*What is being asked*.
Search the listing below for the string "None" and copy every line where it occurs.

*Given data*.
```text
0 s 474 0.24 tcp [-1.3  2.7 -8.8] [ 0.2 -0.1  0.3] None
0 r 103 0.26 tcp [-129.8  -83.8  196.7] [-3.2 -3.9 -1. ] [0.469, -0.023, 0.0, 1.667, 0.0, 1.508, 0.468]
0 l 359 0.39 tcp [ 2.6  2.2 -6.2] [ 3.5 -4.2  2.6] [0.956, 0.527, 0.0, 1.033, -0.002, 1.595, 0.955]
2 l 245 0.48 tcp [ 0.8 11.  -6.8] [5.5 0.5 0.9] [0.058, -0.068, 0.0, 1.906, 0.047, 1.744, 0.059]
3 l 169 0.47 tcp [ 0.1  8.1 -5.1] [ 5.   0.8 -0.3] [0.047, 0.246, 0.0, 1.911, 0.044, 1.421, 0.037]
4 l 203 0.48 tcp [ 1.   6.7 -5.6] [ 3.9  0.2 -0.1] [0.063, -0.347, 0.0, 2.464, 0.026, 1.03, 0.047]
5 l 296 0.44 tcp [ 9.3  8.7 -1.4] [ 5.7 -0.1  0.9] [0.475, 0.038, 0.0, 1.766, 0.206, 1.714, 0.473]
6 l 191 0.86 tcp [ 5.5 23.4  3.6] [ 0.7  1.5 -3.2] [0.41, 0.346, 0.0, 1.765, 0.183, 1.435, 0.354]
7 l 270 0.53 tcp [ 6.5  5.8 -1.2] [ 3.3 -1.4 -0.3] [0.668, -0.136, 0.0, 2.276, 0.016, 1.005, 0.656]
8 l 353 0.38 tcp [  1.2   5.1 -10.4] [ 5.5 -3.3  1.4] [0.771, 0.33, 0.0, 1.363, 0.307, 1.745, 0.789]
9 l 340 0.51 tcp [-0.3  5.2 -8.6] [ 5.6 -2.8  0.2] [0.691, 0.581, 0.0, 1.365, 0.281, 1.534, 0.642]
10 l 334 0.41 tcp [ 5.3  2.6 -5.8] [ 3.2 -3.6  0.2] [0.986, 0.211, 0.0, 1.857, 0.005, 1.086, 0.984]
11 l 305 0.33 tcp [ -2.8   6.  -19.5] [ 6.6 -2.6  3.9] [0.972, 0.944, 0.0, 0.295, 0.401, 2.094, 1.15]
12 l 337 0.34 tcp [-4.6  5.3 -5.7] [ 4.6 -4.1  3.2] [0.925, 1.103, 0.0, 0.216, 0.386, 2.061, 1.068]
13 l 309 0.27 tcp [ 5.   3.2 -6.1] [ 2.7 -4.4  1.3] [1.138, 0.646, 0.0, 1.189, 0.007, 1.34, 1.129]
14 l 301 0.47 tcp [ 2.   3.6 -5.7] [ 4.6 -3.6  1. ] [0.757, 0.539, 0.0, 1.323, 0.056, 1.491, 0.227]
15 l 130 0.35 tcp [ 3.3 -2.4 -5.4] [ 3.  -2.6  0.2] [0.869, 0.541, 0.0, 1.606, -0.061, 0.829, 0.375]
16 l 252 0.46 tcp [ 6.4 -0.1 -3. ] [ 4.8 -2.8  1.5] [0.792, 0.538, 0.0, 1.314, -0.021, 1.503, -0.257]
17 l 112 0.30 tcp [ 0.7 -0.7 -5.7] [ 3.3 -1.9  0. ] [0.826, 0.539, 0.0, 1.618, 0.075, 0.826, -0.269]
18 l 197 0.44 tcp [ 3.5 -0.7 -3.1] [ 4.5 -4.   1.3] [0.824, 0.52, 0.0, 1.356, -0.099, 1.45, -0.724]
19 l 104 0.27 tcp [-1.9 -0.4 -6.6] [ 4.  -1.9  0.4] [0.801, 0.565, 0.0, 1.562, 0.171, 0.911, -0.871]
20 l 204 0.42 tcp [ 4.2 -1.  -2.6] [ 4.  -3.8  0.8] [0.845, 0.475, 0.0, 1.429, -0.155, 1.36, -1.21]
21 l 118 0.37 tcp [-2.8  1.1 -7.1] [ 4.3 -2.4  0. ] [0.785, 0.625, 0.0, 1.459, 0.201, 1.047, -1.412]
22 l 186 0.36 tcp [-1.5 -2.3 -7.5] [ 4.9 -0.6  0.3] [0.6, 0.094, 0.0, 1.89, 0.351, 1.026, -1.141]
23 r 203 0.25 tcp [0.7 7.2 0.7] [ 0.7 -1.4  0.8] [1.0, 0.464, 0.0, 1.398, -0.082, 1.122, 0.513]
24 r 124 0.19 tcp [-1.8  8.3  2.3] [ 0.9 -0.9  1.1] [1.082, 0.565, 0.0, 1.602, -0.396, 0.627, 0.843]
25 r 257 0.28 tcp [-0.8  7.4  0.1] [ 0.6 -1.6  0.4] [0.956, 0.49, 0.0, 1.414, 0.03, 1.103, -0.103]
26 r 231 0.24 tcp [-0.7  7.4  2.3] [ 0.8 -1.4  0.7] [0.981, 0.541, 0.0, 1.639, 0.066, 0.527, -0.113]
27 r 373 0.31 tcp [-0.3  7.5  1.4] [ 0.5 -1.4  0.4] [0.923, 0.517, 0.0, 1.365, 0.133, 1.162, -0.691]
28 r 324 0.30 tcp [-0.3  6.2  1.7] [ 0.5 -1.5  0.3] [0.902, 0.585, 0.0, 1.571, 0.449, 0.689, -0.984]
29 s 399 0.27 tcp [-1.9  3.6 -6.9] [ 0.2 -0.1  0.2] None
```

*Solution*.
0 s 474 0.24 tcp [-1.3  2.7 -8.8] [ 0.2 -0.1  0.3] None
29 s 399 0.27 tcp [-1.9  3.6 -6.9] [ 0.2 -0.1  0.2] None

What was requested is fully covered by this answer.